Mechanical engineers at Rice University’s George R. Brown School of Engineering are trying the concept on for size with a set of textile-based pneumatic computers capable of digital logic, onboard memory and user interaction.

The lab’s “fluidic digital logic” takes advantage of how air flows through a series of “kinked” channels to form bits, the 1s and 0s in computer memories.

The idea is to have such textile-based logic gates support pneumatic actuators, potentially in conjunction with an energy harvesting system developed by the Preston lab, to help people with functional limitations with their day-to-day tasks.

The research backed by a recent National Science Foundation CAREER Award appears in the Proceedings of the National Academy of Sciences.

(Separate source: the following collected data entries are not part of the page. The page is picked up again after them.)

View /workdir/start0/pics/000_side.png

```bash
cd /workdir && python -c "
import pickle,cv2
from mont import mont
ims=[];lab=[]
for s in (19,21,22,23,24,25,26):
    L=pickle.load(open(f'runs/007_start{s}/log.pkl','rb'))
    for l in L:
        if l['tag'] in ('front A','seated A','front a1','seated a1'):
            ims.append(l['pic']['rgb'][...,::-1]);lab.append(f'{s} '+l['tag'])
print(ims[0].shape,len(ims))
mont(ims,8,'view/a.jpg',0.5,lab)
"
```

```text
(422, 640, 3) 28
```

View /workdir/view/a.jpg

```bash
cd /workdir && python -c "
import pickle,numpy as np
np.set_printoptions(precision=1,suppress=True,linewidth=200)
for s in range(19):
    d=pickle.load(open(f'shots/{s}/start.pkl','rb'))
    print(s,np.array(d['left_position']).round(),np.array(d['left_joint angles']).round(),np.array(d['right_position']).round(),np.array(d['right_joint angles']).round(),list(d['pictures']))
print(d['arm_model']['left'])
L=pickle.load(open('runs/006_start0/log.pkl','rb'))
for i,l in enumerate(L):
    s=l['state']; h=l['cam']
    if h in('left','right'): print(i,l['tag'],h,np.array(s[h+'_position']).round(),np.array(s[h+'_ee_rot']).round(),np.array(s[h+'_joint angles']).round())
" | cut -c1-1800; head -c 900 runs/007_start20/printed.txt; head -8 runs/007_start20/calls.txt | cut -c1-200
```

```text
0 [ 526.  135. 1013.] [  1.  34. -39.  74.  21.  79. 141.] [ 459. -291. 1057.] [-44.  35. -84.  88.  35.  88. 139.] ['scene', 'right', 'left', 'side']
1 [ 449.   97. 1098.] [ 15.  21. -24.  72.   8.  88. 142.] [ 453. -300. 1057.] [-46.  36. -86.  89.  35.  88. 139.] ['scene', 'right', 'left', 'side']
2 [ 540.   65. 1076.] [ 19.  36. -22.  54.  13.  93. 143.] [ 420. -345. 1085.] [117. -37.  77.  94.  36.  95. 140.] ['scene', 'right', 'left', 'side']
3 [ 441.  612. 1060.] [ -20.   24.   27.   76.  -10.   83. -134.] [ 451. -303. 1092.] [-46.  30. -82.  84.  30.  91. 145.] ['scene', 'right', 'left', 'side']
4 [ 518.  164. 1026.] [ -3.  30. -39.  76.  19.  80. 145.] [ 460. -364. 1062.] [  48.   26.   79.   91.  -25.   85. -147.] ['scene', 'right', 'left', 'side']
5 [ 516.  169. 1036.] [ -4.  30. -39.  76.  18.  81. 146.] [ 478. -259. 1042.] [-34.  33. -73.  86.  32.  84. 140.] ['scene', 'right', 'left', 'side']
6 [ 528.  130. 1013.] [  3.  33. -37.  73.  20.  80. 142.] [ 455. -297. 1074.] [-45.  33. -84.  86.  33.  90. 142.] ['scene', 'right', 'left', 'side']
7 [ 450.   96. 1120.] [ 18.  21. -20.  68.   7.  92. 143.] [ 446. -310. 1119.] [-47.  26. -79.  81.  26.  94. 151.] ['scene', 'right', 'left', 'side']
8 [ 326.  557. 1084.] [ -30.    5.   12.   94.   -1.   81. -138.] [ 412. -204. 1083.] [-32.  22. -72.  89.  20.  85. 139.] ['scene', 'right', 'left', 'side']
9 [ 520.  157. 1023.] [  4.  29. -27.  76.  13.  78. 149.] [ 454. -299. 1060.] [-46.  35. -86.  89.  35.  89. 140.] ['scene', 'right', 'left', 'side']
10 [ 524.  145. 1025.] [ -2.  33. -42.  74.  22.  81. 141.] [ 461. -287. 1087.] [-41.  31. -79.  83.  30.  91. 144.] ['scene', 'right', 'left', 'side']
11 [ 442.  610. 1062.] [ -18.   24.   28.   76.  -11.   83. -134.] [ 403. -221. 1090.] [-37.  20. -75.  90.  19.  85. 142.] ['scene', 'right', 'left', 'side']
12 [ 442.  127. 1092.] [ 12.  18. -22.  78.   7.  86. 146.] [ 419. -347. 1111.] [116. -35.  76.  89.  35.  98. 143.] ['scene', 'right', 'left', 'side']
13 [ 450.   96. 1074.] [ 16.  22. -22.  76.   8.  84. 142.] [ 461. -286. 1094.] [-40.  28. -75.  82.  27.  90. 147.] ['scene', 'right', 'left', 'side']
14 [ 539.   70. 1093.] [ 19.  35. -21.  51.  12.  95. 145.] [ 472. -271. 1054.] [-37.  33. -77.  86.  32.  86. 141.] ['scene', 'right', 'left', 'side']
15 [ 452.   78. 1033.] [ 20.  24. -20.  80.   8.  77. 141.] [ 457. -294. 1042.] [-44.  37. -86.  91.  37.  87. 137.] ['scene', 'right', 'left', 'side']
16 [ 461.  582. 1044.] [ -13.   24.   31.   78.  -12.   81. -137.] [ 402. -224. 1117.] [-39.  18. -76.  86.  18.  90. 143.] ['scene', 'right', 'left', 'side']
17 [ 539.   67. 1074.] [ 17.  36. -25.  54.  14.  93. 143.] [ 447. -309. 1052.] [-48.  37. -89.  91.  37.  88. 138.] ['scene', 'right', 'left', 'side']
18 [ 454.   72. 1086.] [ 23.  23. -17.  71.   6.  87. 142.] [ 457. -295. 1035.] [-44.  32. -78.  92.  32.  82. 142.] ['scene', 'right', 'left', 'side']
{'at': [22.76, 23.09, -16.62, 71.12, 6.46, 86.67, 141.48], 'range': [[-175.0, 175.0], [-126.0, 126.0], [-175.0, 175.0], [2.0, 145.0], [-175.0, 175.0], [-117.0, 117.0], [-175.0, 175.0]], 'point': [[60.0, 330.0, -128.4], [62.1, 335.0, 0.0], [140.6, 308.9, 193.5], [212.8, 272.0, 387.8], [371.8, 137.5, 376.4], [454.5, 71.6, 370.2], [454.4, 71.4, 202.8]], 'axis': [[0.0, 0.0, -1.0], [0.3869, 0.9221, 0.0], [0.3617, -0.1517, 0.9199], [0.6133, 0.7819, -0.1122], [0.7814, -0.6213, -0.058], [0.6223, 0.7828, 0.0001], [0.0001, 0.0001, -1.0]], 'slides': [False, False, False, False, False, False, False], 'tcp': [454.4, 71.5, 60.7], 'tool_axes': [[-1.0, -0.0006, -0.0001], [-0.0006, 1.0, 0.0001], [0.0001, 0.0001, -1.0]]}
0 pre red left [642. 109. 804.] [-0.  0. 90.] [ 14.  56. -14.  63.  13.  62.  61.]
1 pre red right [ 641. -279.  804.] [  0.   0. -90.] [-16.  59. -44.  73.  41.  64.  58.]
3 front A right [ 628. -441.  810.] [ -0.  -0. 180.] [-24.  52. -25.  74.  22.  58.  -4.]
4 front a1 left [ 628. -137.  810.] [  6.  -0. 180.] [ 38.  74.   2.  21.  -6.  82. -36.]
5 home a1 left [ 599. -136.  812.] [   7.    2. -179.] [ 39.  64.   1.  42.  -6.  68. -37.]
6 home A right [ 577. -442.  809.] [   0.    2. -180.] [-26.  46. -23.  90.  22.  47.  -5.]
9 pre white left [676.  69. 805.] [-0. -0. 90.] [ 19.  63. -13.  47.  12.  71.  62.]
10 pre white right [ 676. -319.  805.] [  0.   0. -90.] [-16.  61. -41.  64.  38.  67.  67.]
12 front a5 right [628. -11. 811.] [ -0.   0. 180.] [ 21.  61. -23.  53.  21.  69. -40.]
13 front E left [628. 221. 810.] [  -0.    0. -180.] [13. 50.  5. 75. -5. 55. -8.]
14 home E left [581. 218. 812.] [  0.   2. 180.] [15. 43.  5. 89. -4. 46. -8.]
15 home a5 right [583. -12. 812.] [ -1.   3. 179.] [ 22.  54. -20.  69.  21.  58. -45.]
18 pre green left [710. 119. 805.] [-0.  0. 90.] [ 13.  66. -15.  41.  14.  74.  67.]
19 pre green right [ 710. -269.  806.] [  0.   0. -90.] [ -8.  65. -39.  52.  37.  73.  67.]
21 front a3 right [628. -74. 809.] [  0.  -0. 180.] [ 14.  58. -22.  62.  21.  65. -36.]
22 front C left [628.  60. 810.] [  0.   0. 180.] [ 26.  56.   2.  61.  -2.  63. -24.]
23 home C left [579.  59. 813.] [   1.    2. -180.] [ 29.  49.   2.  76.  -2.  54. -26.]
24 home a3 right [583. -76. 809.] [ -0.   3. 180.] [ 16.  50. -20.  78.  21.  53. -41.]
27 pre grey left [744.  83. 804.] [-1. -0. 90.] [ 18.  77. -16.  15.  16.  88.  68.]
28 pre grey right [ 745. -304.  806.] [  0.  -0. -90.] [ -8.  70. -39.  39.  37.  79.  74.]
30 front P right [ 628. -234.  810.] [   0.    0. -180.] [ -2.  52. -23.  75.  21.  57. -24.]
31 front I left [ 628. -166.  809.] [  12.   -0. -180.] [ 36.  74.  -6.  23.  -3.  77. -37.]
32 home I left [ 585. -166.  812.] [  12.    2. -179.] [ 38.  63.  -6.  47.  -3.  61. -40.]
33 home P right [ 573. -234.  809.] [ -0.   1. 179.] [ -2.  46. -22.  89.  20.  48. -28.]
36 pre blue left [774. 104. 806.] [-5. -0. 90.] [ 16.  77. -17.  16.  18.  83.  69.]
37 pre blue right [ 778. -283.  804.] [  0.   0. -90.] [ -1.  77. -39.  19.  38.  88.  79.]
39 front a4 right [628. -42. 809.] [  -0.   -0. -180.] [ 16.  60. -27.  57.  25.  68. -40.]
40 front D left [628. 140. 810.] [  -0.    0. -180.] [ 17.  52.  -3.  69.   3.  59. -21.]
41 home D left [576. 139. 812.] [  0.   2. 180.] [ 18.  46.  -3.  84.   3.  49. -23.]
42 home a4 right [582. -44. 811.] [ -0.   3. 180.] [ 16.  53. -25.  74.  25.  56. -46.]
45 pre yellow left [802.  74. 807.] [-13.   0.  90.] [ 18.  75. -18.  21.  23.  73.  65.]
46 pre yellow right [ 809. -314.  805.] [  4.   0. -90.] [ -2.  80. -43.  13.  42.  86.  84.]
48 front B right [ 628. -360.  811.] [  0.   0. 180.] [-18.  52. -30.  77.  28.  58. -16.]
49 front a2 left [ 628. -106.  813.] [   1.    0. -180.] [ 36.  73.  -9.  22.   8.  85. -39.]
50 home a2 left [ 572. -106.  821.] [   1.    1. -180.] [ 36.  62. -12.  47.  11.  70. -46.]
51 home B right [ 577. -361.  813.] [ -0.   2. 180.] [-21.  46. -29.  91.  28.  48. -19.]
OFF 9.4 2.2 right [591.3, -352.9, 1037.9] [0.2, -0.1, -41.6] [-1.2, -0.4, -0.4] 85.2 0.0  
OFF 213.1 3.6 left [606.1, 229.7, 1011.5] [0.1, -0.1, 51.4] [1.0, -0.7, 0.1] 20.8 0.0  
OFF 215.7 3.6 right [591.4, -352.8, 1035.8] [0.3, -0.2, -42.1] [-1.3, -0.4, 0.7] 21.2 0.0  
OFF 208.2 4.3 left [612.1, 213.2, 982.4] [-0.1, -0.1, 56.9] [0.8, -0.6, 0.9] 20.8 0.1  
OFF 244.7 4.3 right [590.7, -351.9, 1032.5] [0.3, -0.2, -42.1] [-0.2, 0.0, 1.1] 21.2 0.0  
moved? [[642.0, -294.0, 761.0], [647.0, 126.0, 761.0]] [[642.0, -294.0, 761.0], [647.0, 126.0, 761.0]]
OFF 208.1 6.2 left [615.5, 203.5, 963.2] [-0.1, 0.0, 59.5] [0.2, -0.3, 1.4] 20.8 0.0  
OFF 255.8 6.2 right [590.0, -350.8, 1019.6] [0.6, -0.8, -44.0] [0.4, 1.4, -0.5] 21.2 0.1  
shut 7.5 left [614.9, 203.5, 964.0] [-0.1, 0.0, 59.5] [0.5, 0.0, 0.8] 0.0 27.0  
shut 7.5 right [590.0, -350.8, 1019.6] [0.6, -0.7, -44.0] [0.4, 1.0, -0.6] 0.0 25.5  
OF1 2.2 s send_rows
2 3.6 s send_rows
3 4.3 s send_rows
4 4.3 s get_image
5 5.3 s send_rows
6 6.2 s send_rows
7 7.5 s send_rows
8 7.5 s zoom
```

Preston said the lab’s logic-enabled textiles can be mass produced using existing clothes-manufacturing processes and are resilient enough to withstand everyday use. The researchers claimed the embedded gates are both comfortable and tough enough to drive a truck over without damaging them. (And they proved it.)

“The idea of using fluids to construct digital logic circuits is not new,” he said. “And in fact, in the last decade, people have been moving towards implementing fluidic logic in soft materials, things like elastomers. But so far, no one had taken the step to implement it in sheet-based materials, a feat which required redesigning the entire approach from first principles.”

The lab tested its logic on devices that assist users with physical motion and a system to raise and lower a hood with the push of a button, no electricity involved, for thermoregulation.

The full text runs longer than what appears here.